Painting the stencil
I decided to use General Finishes Milk Paint for the stencil because I’ve had such great results with it in the past (see how I use it here and our kitchen remodel here).
The color is a dark gray, but looks almost black contrasted against the white.
I used a 4-inch high density foam roller to roll it on over the stencil.
To keep the stencil in place, I used spray adhesive and painter’s tape, though neither world very well because of the texture on the floor. If you press the stencil down firmly in the center while you roll on the paint, it stays in place pretty well.
Tips for stenciling a tile floor
When I wanted a stenciled wall, I actually let our contractor do it because I was intimidated. I’m not going to sugar coat this- stenciling a floor is time-consuming. Your back will hurt from hunching over. You may say some unkind words when you mess up a stencil. You will probably never want to stencil a floor again.
But stenciling the tile was actually was easier than I thought! The tile stencils from Cutting Edge Stencils are specially designed for tile, and you can order them in different sizes to fit right on top of your tile which saves tons of time and skips the guess work.
Since I was dealing with a big room with lots of angles and curves, I ordered two stencils in case I might have to do some cutting. Having two stencils ended up being essential to speeding up my project.
The key to painting stencils is to start with a small amount of paint on your brush.
Use a light to medium pressure on the roller. It takes a few tries to figure out the right combination on paint and pressure. If you push too hard, you risk squeezing out excess paint and bleeding under the stencil. It’s better to use less paint and less pressure and roll over the stencil several times.
The process
I painted all of the complete tiles first. Then worked my way around the edges doing the incomplete tiles, and awkward angles. The stencil is really pliable, which makes stenciling along walls or in corners easier.
I did end up cutting one of the stencils to help get into some awkward places behind the toilet, but I wouldn’t recommend doing this unless absolutely necessary.
The cut stencil didn’t have the weight or the structure to hold up to rolling like the whole stencil does.
Sealing the floor
Finally, the floor was ready for a topcoat. I used a standard roller to apply three coats of water-based Minwax Polyacrylic. The matte finish would have been ideal, but I couldn’t find it in a gallon size locally.
The satin finish adds a slight sheen, which still looks great and also makes it easier to wipe up water and clean. The matte finish would give you more of the look of hand-painted concrete tiles.
If you’re like me and take a week or more to finish your project, be sure to use a razor blade to help remove the painter’s tape when you’re done. Nothing like pulling off the tape and taking a few chunks of paint with you. Live and learn!
The Result
My Abuela had a saying for whenever someone got fixed on details or perfection. An English translation might be something like “If you can’t see it from an airplane, it’s good enough.” That’s totally how I feel about the floor.
If I look at each individual tile, some look a bit sloppier than I’d like.

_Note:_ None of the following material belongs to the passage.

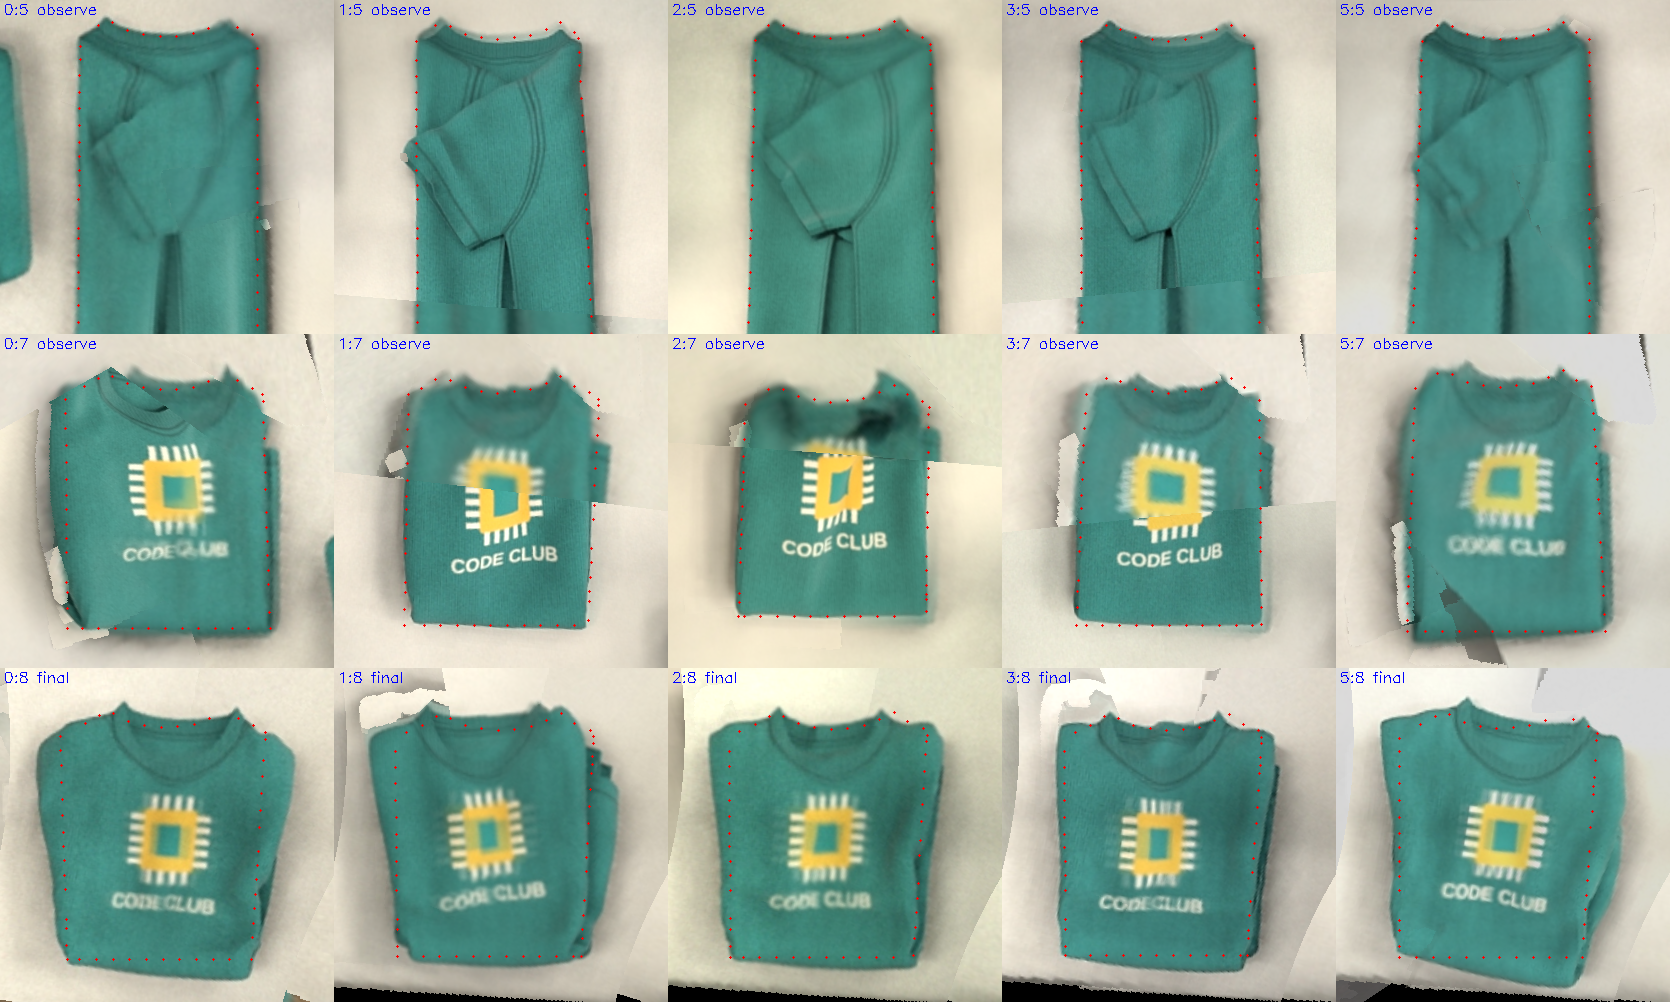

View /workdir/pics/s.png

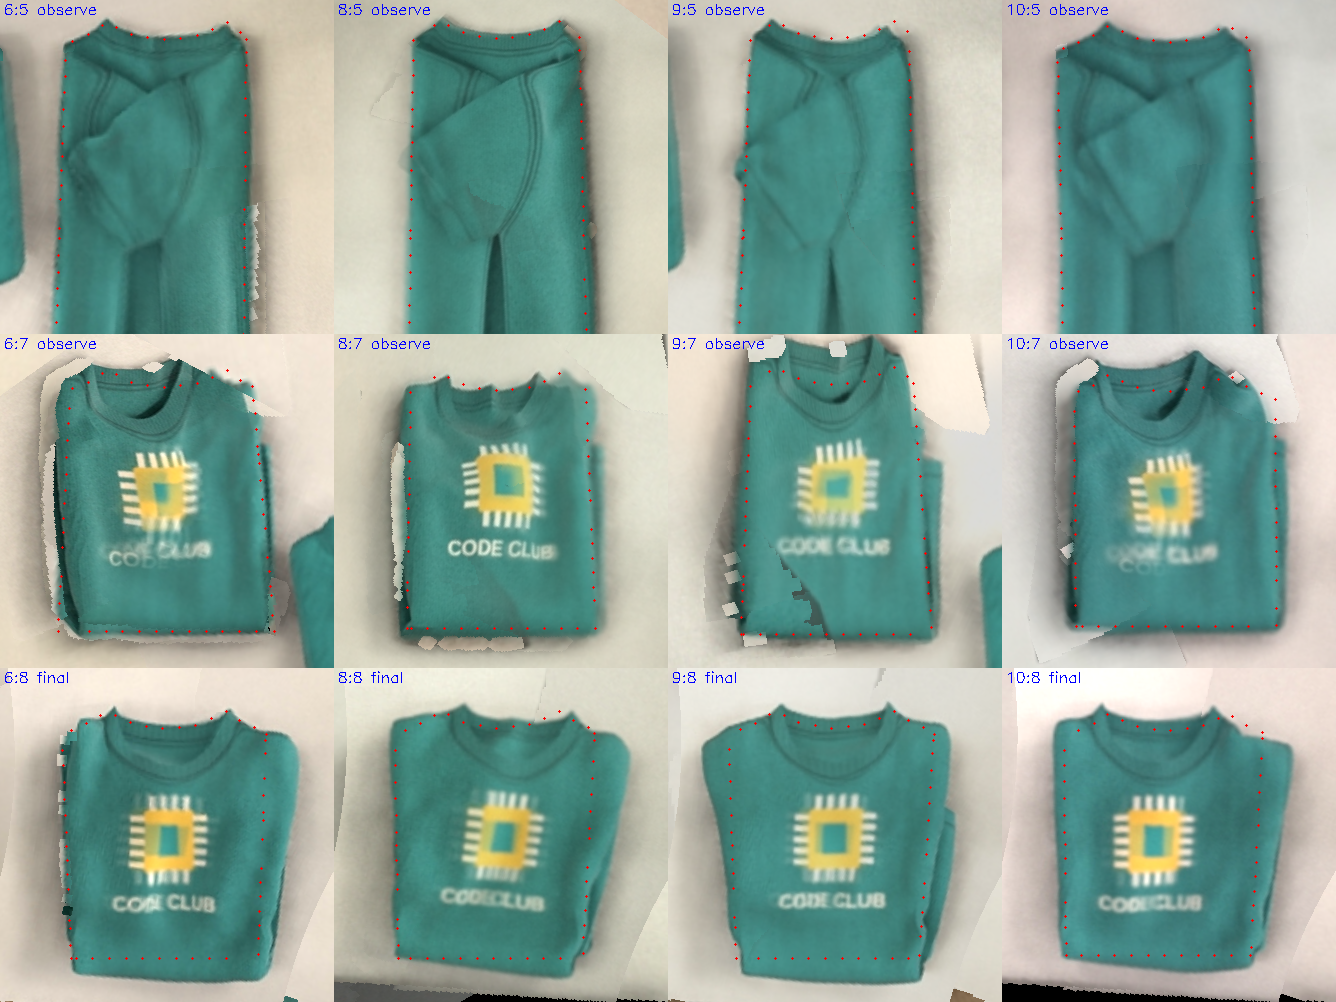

I admit I was more than a bit nervous at first. After I painted a handful of tiles, I was in love.
The result is better than I could have imagined.
I can’t speak for durability yet, but I will update this after a few months of use. The paint all seems rock solid so I have high hopes of getting a couple years out of this tile until we can afford to replace it.
Now that my floors look amazing, time to tackle painting the cabinets, replacing the counters, painting the shower tile and bathtub, and more.
Come follow along on Instagram for behind the scenes peeks and stay tuned for more bathroom updates.
Bravo!!! This looks absolutely beautiful and professionally done. I know you worked hard and can know enjoy the fruits of your labor. Thanks for sharing your step by step process. Very detailed and informative, as always.
L.
Love your grandmas saying! I normally tell my husband about small imperfections in our DIY or cleaning projects: if someone notices they are trying to hard.